2. The transparent scanning light source of claim 1, wherein the lamps include a pair of parallel tubular lamps and a transformer associated with the parallel tubular lamps.

3. The transparent scanning light source of claim 1, wherein the light-channeling board has an n-shaped cross-section.

4. The transparent scanning light source of claim 1, wherein the illumination section and the support sections of the light-channel board are formed by injection molding.

5. The transparent scanning light source of claim 1, wherein the light source further includes a plurality of reflective plates attached to exterior surfaces of the illumination section and the support sections of the light-channeling board.

6. The transparent scanning light source of claim 1, wherein the light-channeling board is mounted on the cover through a plurality of fastening structures, and the fastening structures between the light-channel board and the cover include latches, tape and screws.

7. The transparent scanning light source of claim 6, wherein the fastening structure on the light-channeling board and the light-channeling board itself are formed together as a single piece by injection molding.

8. The transparent scanning light source of claim 1, wherein the base frame surface further includes a triggering switch that activates and monitors the transparent scanning light source when the cover is lowered.

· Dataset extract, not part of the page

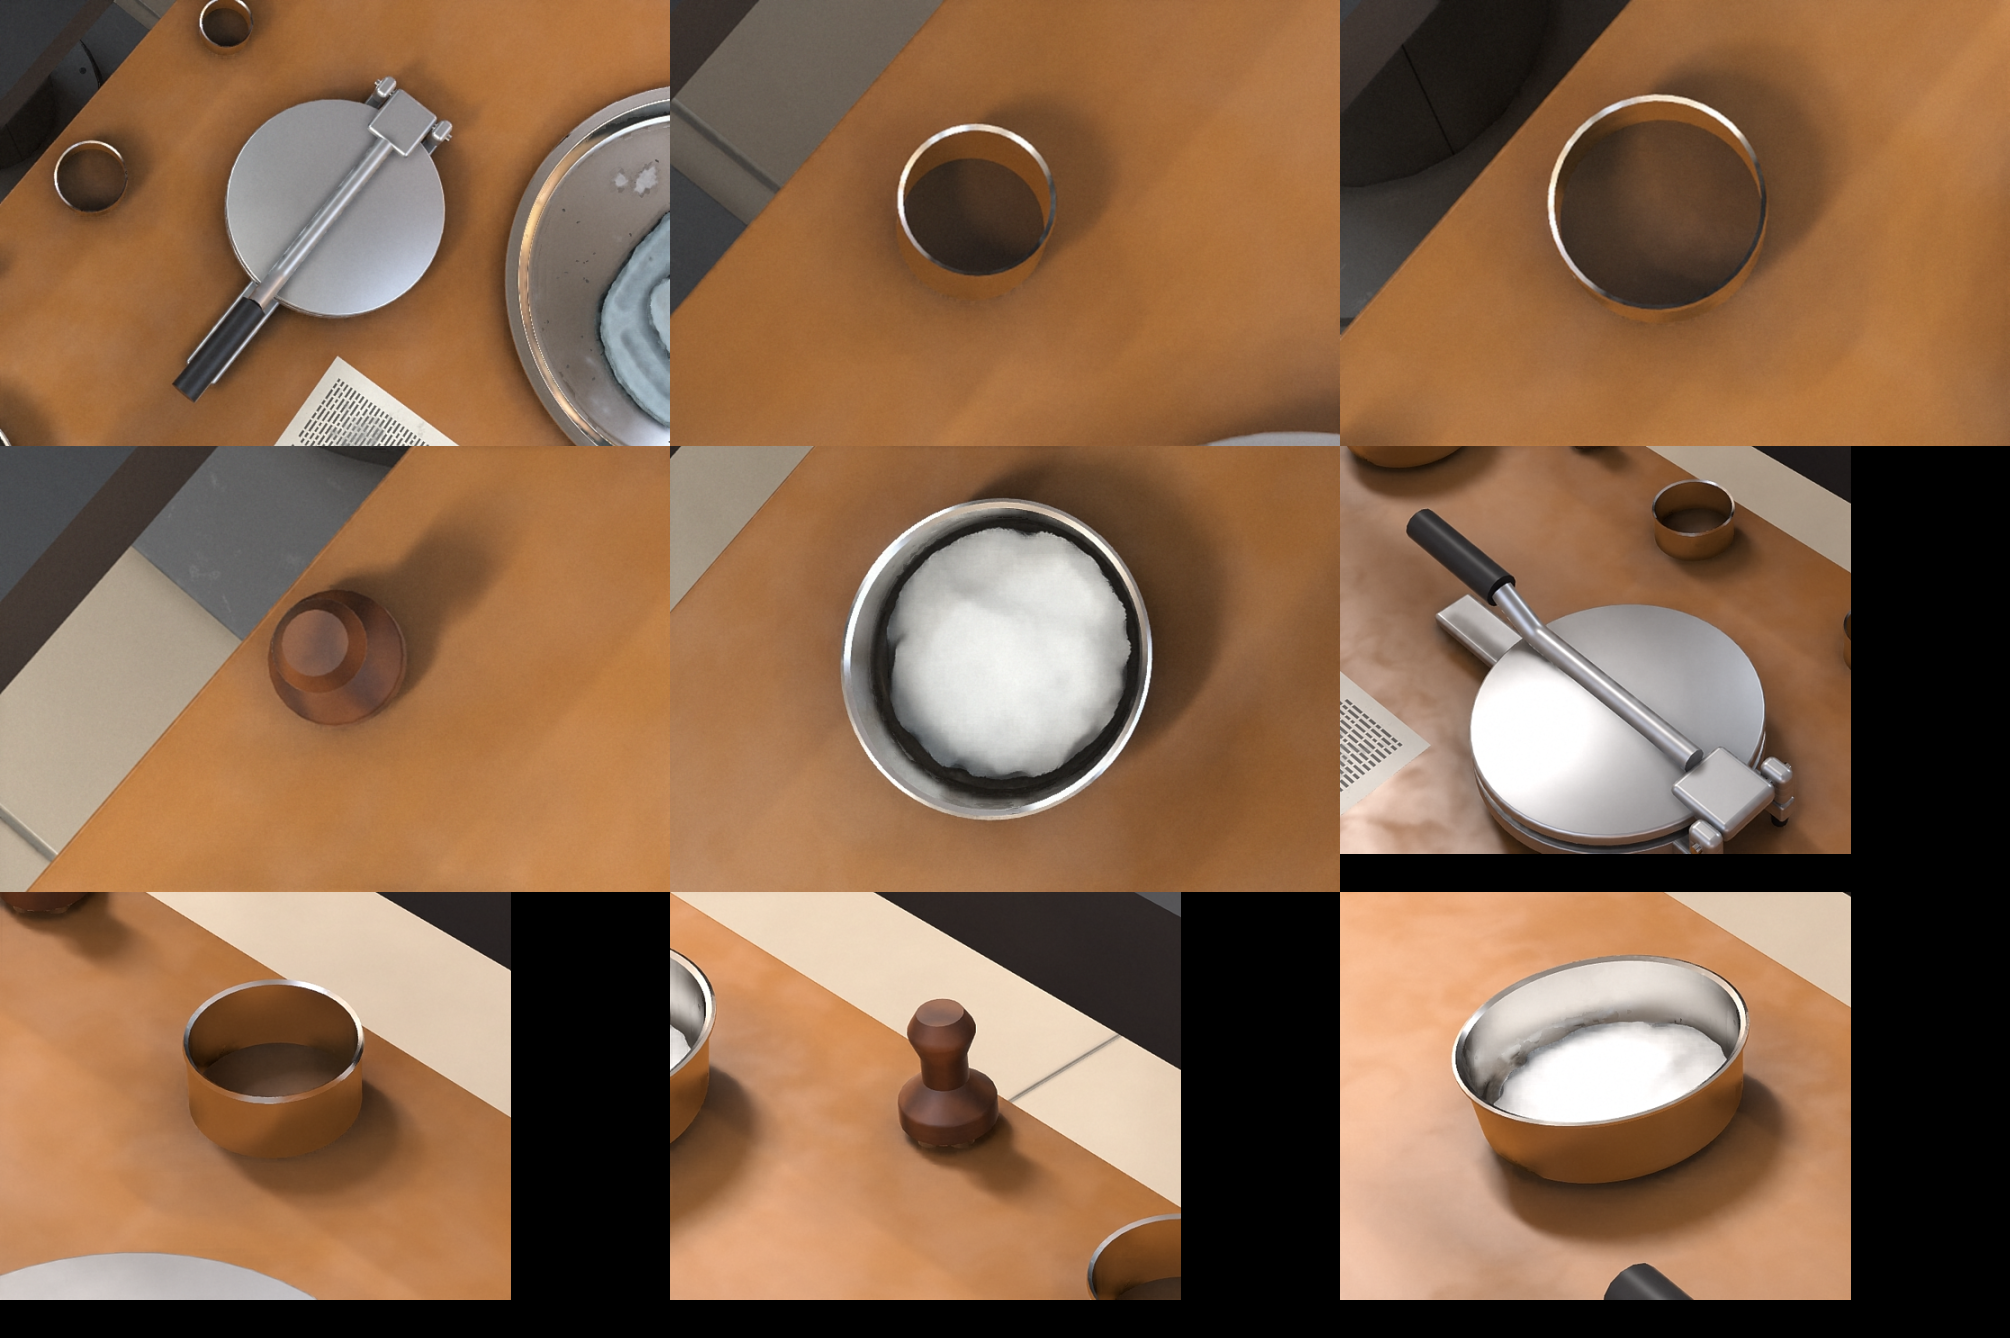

9. A transparent scanning light source for a scanner, wherein the scanner has a base frame and a cover and an upper surface of the base frame has a scanning region, the transparent scanning light source comprising:

a plurality of lamps, wherein the lamps are positioned on the base frame outside the scanning region;

a light-channeling board mounted on the cover, wherein the light-channeling board includes an illumination section and a support section on each side of the illumination section, the support sections prop up the illumination section of the light-channeling board over the scanning region, a bottom surface of the support section corresponds in position to the lamp so that light emitted from the lamp can pass through the bottom surface into the support section, an upper end of the support section has a light-reflecting structure and underneath the illumination section is an irradiation surface that corresponds in position to the scanning region; and

a diffuser plate attached to the irradiation surface.

10. The transparent scanning light source of claim 9, wherein the lamps include a pair of parallel tubular lamps and their associated transformer.

11. The transparent scanning light source of claim 9, wherein the light-channeling board has an n-shaped cross-section.

12. The transparent scanning light source of claim 9, wherein the illumination section and the support sections of the light-channel board are formed by injection molding.

13. The transparent scanning light source of claim 9, wherein the light-reflecting structure includes a reflecting mirror or a triangular prism.

14. The transparent scanning light source of claim 9, wherein the light source further includes a plurality of reflective plates attached to exterior surfaces of the illumination section and the support sections of the light-channeling board.

15. The transparent scanning light source of claim 9, wherein the light-channeling board is mounted on the cover through a plurality of fastening structures, and the fastening structures between the light-channel board and the cover include latches, tape and screws.

16. The transparent scanning light source of claim 15, wherein the fastening structure on the light-channeling board and the light-channeling board itself are formed together as a single piece by injection molding.

17. The transparent scanning light source of claim 9, wherein the base frame surface further includes a triggering switch that activates and monitors the transparent scanning light source when the cover is lowered.